Eric Muschinski from the Gold Investment Letter believes the macro tailwinds for gold are incredible.

“I believe gold is in a secular bull market.”

Many investors had to tap unknown patience reserves to be enjoying today’s resurgence in gold stocks.

“We’re coming out of the longest and most severe gold mining correction in 77 years, which happened in April 2011 through January of 2016.”

Eric talks about the breakout we saw in gold stocks in 2016 but points to relatively low valuations since then. He also talks about just how under-owned the sector is.

On the value side, Eric explains that gold miners are down 25% in the past ten years. He compares a chart of a popular gold ETF vs. S&P 500 rebased to 100. It is a stunning chart that highlights the terrible performance of gold stocks over the past decade.

Gold Miners Poised for Record Profits

While the price of gold is already at an all-time high in most currencies outside the U.S. Dollar, gold miners are uniquely positioned. On the economics for gold producers,

“These are companies that have tightened their belts and had to keep them tight for a very long time.”

And that,

“Now, we’ve got energy costs that are falling and plummeting, which is their largest cost.”

He believes large investors can only ignore this for so long. With limited top-tier gold miners to invest in, a flood of cash could propel many gold stocks to record highs.

The power of leverage as it relates to gold stocks is discussed using the example of Newmont Mining and its Q1 earnings release.
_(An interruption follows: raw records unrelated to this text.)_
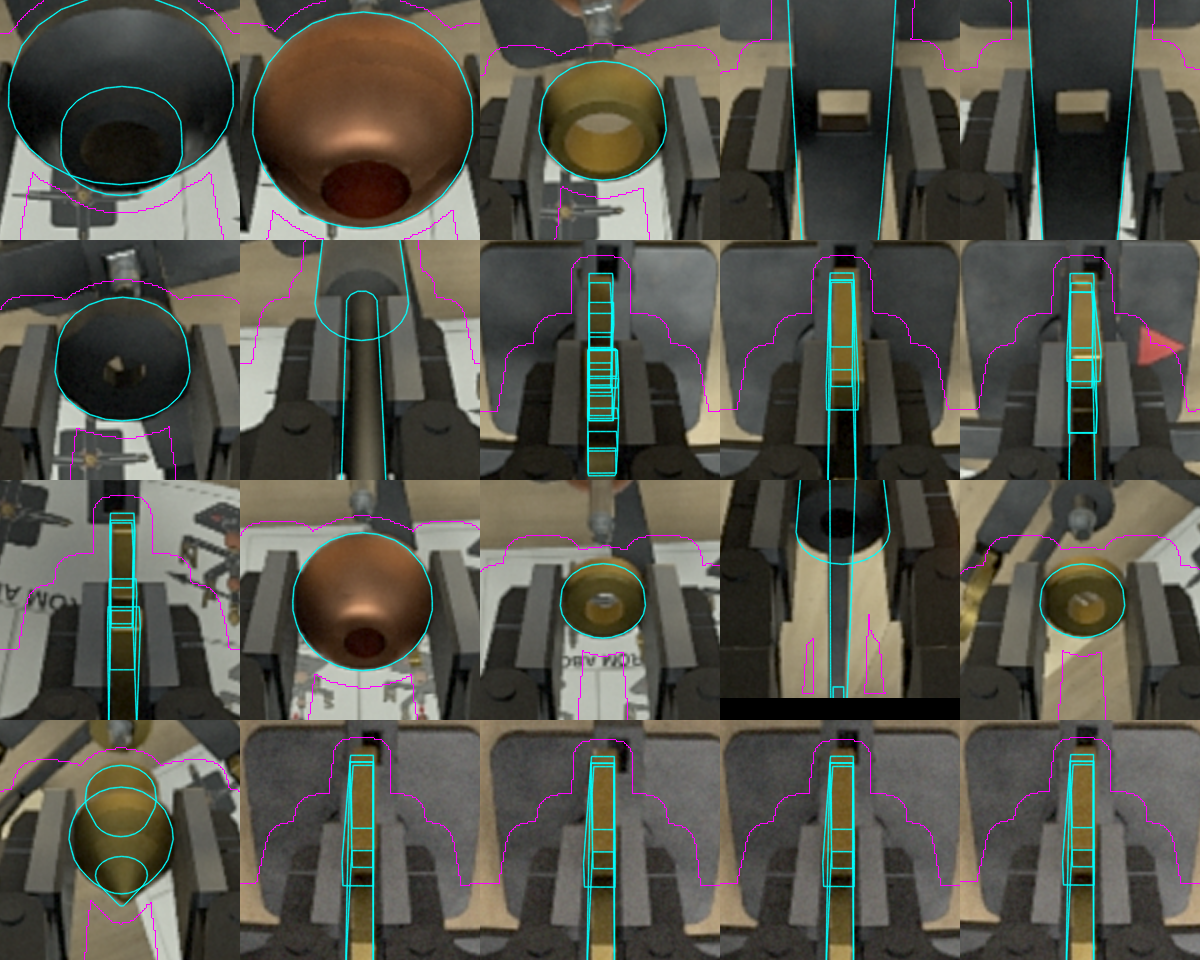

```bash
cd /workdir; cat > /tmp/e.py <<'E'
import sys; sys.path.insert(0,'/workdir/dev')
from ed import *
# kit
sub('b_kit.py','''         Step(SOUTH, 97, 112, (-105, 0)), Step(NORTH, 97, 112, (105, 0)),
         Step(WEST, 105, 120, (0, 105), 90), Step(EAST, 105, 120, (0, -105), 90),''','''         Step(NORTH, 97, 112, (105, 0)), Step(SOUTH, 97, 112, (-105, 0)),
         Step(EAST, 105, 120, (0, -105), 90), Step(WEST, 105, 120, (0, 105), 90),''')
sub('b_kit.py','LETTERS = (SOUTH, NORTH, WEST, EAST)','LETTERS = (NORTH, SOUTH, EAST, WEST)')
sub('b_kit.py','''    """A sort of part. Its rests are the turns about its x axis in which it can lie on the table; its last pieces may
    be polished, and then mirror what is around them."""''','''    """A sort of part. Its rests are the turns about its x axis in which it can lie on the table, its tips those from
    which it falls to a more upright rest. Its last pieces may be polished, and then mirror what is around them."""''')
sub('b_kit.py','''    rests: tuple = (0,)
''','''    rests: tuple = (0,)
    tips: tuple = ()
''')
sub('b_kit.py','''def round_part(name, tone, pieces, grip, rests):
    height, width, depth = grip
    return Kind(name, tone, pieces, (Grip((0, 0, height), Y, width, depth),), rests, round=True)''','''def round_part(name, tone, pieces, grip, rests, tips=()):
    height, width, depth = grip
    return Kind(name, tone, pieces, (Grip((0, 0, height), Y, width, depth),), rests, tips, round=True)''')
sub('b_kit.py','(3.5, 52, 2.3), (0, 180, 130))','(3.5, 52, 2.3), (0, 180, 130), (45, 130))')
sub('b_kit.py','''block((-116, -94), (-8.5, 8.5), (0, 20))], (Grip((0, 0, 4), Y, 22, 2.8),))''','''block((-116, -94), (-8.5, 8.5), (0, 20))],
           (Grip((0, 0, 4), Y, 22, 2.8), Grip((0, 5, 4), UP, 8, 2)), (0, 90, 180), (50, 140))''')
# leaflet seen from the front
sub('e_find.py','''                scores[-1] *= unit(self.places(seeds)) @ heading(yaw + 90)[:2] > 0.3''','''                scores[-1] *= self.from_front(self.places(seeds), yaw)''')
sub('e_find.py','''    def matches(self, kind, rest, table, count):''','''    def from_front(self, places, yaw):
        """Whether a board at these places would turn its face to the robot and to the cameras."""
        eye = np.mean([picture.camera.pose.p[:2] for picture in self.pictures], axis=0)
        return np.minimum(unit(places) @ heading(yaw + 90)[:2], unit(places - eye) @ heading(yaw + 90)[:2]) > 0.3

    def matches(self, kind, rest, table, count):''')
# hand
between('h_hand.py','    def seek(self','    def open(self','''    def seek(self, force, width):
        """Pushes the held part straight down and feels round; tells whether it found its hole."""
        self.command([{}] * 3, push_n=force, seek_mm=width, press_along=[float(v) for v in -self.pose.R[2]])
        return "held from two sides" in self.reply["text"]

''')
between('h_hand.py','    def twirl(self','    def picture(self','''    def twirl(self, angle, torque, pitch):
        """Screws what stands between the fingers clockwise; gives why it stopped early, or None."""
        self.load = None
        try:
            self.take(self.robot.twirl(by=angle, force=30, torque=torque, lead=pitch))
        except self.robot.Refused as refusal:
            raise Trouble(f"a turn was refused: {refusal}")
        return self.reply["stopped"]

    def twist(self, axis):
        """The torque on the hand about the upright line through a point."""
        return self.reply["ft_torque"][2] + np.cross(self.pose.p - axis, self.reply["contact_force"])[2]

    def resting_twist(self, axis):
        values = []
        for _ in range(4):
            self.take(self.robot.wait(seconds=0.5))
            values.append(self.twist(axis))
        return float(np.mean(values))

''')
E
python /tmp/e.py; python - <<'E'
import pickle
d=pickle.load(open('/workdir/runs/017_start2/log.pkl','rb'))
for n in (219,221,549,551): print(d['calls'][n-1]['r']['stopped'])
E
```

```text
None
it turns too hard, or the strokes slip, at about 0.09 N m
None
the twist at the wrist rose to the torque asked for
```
The company explained that every $100 increase in the gold price, gives them an additional $400 million annually in cash flow. We outlined the power of leverage to gold, specifically in-ground gold in Leverage to a Gold Bull Market published on May 7th.

Average Gold Mining Bull Market Return and Longevity

The average gold bull market returns about 440%, according to Muschinski’s data. The CEO and Founder of the Gold Investment Letter reminds investors that gold stocks are only up about 90% as of May 27th, 2020. What’s more, looking at data going back to the 1940s, the average gold mining bull market lasts 400 weeks or seven years. We are currently only 220 weeks into the current cycle.

Furthermore, he lets the audience know that he subscribes to the Pareto Principle as it relates to gains in gold. Typically reserved for effort vs. result in that 20% of one’s activities account for 80% of the result. Using history as a guide, Muschinski documents that 80% of the gains will come in the last 20% of the current bull market’s duration. He believes this will ring true again as the big money comes in late, driving valuations into the sky.

Eric provides a wealth of insight and articulates his points in an easy to understand format. Many are achieving clarity when it comes to the opportunity of gold and gold stocks in 2020. As the war on purchasing power continues, and governments spend recklessly to keep their respective economies out of debt, investors will continue to seek safety in gold and gold miners. The low cost of fuel, combined with a mining class that is accustomed to cutting costs and tightening their belt, could produce record profit margins in the quarters ahead. These potential numbers could shock institutional money and lead to a rush on gold stocks. The secular gold mining bull market is intact and quite possibly just past its half-way point, with the most significant gains still ahead.